Jordan Love showing signs of his first-round talent in training camp, leaving succession plan open
In November of 2008, Aaron Rodgers' first year as QB1 Green Bay, Ted Thompson had the foresight to give him a six-year, $63 million deal after just seven NFL starts. It would have been a bargain at twice the price by today’s standards. It’s fitting then that if Rodgers plays two more seasons including 2022, Brian Gutekunst could be in a position to do the same thing with Jordan Love.
Earlier this spring, Tom Silverstein suggested the most likely timeline for Rodgers was one or two more years with a three-year run looking unlikely. That just so happens to be the perfect timeline for Love, who is entering Year 3 of a four-year contract with a fifth-year option. Complicating the succession plan like a Kendall Roy picture message, Love’s option has to be picked up by the team next offseason.
In other words, the team would have to know by next spring not only if Rodgers plans to play in 2023 but also if he does, will that be it?

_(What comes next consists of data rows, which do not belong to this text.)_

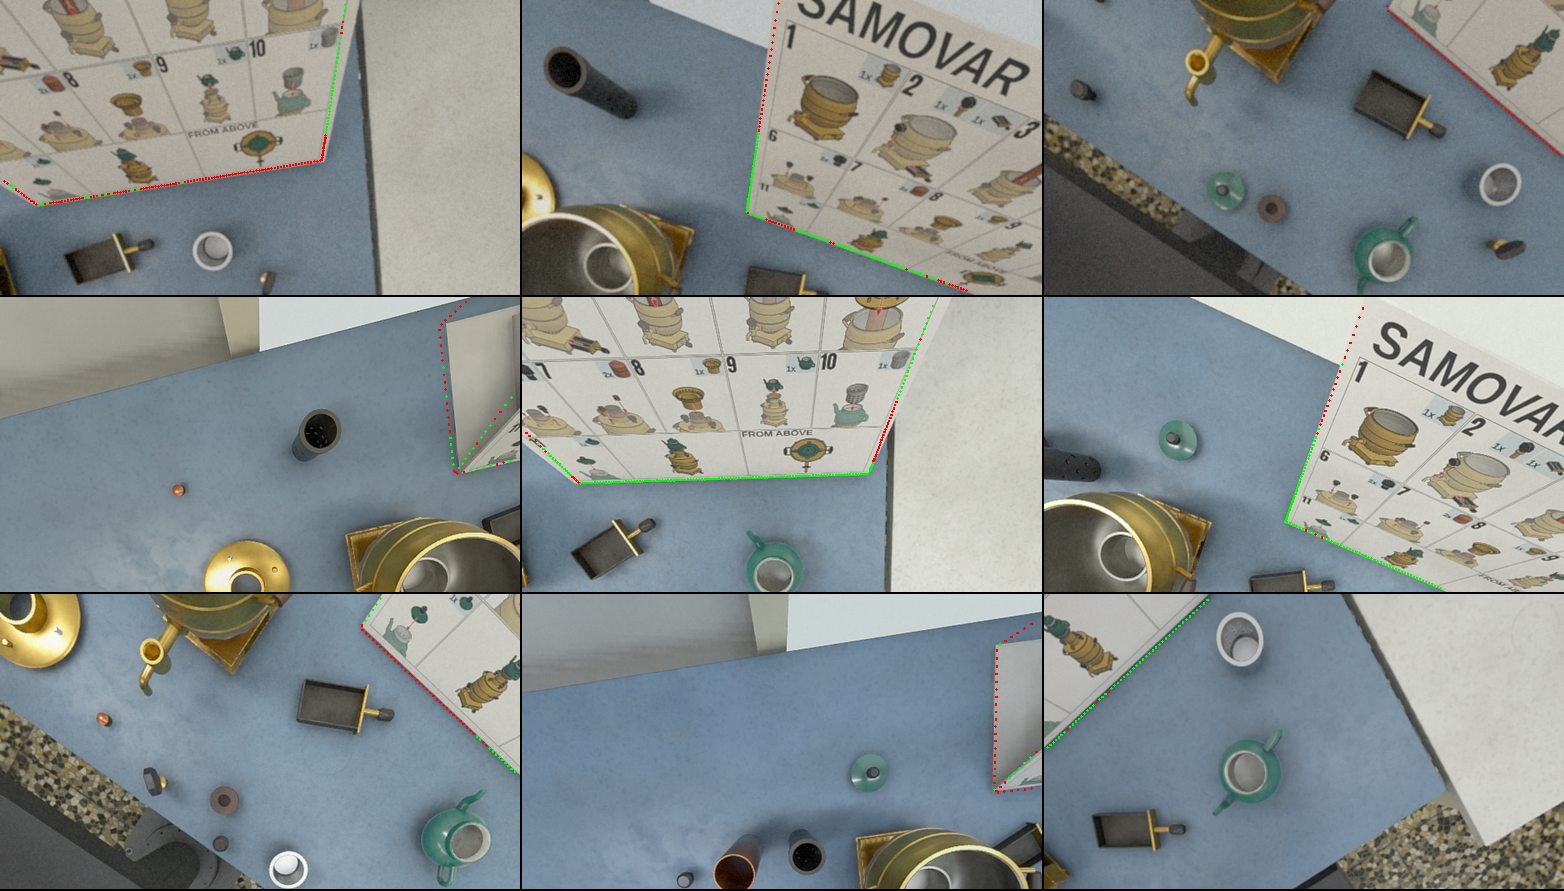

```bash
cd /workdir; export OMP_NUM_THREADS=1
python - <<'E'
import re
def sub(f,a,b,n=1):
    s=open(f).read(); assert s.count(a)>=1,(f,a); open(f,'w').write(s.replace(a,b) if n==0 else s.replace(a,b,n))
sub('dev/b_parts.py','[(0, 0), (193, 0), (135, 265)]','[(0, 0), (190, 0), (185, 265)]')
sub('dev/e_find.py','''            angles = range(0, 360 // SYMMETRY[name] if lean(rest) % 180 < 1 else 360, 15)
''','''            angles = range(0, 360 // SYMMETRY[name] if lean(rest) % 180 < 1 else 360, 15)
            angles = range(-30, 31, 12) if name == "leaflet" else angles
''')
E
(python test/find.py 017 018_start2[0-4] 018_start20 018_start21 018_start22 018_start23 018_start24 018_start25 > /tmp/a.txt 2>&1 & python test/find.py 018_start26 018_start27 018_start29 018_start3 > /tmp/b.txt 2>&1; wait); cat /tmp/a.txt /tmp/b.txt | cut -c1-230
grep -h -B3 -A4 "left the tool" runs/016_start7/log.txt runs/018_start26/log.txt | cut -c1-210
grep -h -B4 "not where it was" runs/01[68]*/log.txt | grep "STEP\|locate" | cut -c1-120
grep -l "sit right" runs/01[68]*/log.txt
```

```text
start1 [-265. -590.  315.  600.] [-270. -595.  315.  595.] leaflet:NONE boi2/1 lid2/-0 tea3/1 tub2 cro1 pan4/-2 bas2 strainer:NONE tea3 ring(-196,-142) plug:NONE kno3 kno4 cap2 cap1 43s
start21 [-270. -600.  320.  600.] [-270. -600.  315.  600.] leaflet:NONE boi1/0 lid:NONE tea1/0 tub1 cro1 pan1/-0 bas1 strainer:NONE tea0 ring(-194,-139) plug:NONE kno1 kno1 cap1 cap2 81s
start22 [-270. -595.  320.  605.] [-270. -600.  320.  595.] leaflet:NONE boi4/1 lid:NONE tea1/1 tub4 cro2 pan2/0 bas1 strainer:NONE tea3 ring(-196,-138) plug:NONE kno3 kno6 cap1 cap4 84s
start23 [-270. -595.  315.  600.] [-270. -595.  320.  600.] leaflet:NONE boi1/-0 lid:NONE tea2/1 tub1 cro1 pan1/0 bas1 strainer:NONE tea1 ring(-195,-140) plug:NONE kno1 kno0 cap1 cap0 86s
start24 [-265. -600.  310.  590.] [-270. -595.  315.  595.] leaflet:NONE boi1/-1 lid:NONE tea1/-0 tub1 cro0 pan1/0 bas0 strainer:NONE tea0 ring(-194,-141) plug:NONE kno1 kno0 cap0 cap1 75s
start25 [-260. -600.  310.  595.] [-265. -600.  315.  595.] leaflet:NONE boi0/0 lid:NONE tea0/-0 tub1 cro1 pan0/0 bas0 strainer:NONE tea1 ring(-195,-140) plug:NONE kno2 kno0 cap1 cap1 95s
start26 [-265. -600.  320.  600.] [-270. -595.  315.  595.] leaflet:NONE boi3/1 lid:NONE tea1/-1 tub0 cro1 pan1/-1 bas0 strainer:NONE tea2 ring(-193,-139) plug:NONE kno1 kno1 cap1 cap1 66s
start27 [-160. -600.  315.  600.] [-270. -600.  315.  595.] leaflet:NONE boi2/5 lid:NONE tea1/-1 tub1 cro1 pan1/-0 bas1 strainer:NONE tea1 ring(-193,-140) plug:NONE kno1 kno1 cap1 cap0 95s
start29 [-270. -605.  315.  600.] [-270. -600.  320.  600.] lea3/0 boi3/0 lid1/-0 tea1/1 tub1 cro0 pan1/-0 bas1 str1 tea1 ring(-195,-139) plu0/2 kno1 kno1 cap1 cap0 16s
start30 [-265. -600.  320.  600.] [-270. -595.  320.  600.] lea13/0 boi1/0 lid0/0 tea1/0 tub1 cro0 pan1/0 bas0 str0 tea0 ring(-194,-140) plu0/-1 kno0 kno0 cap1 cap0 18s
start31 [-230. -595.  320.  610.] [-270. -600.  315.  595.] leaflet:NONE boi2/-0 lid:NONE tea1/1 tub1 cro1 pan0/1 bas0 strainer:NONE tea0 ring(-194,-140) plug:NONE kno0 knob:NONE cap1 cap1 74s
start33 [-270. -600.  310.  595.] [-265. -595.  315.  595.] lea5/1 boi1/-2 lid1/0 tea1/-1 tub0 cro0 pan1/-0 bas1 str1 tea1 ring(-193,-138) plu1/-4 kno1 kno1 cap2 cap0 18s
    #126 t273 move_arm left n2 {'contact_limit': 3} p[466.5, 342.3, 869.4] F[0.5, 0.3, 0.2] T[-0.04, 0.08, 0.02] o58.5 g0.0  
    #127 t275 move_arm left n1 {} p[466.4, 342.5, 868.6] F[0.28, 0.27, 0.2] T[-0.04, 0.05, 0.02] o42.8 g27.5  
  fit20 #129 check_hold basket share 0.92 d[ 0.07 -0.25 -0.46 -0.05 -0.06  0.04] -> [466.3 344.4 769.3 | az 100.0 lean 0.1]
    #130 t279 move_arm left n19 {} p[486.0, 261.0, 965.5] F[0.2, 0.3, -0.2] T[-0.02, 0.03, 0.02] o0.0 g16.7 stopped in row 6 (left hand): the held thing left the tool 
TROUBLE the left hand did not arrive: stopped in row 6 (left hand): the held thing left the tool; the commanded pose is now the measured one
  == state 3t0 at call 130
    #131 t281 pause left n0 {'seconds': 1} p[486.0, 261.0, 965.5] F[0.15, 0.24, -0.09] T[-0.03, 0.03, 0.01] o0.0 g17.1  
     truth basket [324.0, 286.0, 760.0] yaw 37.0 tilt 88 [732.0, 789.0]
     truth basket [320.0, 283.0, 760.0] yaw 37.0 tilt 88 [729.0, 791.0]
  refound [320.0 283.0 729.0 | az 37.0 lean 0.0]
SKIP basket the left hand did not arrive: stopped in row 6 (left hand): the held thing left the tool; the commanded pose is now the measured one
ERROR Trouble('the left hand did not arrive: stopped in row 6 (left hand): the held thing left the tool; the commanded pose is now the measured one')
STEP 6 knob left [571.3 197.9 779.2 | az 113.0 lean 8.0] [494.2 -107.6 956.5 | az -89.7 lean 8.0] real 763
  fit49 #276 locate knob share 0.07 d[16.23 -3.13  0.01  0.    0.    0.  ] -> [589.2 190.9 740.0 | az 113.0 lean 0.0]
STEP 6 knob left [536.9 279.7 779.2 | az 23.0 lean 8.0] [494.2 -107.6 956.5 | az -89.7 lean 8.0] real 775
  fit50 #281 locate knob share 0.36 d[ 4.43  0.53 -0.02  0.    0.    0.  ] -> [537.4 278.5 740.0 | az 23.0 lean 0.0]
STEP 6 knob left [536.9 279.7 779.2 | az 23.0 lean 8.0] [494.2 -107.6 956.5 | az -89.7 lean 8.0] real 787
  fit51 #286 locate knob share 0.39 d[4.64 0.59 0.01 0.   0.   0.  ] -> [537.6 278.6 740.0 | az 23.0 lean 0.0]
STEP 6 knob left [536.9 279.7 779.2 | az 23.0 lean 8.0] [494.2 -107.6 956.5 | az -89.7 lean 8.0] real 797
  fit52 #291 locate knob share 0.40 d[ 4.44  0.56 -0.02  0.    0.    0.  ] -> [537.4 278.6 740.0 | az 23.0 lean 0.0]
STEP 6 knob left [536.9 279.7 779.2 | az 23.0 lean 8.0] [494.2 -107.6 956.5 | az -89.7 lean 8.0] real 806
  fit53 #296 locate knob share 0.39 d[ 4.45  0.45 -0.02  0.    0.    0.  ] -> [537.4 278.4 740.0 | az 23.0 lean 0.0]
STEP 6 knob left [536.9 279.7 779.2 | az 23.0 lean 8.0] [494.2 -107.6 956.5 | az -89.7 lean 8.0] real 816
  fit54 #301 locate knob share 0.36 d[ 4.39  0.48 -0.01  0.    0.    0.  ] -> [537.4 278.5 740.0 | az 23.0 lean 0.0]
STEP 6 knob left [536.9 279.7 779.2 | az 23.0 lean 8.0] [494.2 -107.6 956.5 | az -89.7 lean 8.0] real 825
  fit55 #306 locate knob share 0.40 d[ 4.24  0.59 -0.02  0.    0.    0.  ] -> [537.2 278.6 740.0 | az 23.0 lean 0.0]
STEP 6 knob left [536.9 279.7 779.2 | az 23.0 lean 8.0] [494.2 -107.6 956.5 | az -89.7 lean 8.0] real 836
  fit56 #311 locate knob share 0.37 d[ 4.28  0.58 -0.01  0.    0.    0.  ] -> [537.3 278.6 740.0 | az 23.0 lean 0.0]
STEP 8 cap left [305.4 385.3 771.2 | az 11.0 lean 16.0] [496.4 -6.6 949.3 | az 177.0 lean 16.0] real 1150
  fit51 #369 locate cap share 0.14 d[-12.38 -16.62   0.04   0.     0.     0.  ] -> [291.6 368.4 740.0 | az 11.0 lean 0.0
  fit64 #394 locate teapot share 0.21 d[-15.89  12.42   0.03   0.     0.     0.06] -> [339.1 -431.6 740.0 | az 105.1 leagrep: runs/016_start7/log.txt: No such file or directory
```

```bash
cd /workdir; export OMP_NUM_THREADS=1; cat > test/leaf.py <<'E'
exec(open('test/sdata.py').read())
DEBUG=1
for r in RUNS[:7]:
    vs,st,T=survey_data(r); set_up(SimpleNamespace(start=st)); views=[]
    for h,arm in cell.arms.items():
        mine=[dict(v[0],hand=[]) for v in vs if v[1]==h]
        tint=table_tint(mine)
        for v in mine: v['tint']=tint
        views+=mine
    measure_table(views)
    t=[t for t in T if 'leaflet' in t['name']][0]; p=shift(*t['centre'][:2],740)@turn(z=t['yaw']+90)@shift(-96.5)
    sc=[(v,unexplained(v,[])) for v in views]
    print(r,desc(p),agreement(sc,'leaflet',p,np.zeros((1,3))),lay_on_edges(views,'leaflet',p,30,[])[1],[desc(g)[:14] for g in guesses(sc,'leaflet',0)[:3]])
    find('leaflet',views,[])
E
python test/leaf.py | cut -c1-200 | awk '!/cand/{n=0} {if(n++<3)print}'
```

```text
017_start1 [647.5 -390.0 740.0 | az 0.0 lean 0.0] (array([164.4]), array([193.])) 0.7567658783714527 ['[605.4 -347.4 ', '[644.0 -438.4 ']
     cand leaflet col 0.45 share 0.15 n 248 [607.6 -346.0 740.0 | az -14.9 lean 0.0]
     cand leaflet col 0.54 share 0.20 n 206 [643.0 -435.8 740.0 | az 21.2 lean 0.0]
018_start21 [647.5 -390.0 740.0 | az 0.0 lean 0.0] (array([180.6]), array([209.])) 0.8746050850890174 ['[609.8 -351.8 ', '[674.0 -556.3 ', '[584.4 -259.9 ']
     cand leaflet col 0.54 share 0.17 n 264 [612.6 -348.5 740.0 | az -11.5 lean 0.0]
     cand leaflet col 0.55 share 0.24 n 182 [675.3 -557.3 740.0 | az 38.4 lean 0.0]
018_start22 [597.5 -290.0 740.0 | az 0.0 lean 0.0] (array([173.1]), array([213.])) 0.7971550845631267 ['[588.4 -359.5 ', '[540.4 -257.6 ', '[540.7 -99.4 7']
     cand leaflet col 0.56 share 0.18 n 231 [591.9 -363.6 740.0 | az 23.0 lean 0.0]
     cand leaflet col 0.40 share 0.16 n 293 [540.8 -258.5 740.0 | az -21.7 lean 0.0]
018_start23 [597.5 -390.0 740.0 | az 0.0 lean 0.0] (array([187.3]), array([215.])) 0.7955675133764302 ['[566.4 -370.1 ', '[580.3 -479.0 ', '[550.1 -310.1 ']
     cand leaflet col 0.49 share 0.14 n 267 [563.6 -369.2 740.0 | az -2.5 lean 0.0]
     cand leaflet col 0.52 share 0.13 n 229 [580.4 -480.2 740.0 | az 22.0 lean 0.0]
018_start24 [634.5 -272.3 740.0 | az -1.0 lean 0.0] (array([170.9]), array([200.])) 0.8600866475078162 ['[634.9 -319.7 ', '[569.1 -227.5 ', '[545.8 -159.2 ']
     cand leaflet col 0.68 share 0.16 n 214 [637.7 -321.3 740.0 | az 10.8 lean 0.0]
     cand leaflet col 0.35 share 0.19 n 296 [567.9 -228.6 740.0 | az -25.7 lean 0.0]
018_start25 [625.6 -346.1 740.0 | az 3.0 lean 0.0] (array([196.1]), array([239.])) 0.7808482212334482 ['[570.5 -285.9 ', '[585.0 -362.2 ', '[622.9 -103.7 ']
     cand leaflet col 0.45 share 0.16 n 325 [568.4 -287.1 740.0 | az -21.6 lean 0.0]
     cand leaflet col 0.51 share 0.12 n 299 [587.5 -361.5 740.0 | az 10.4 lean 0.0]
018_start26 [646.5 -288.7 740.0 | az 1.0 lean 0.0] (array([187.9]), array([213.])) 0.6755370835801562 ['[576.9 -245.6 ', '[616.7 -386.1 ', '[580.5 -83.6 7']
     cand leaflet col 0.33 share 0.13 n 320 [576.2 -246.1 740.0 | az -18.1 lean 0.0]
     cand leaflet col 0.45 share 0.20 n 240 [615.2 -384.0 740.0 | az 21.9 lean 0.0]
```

A year ago at this time, that question appeared moot. Rodgers would never play for the Packers beyond 2022. It was their Last Dance after a months-long pas de deux during which Rodgers demanded accountability for past front office transgression including a suggestion Gutekunst trade him if the team believes so strongly in Love playing sooner than later.
It looked like Love would be the no-doubt starter heading into this training camp.
A year later, Rodgers is the back-to-back MVP rather than just simply the reigning MVP, he’s on a new contract that everyone in the organization openly admits is essentially the quarterback version of a month-to-month lease on an apartment, and while Rodgers no longer desperately wants out. Even so, Matt LaFleur, Mark Murphy, and Gutekunst (and maybe even Rodgers himself) are in the dark about just how long Rodgers will desperately want in.
That raises the question of Love’s future.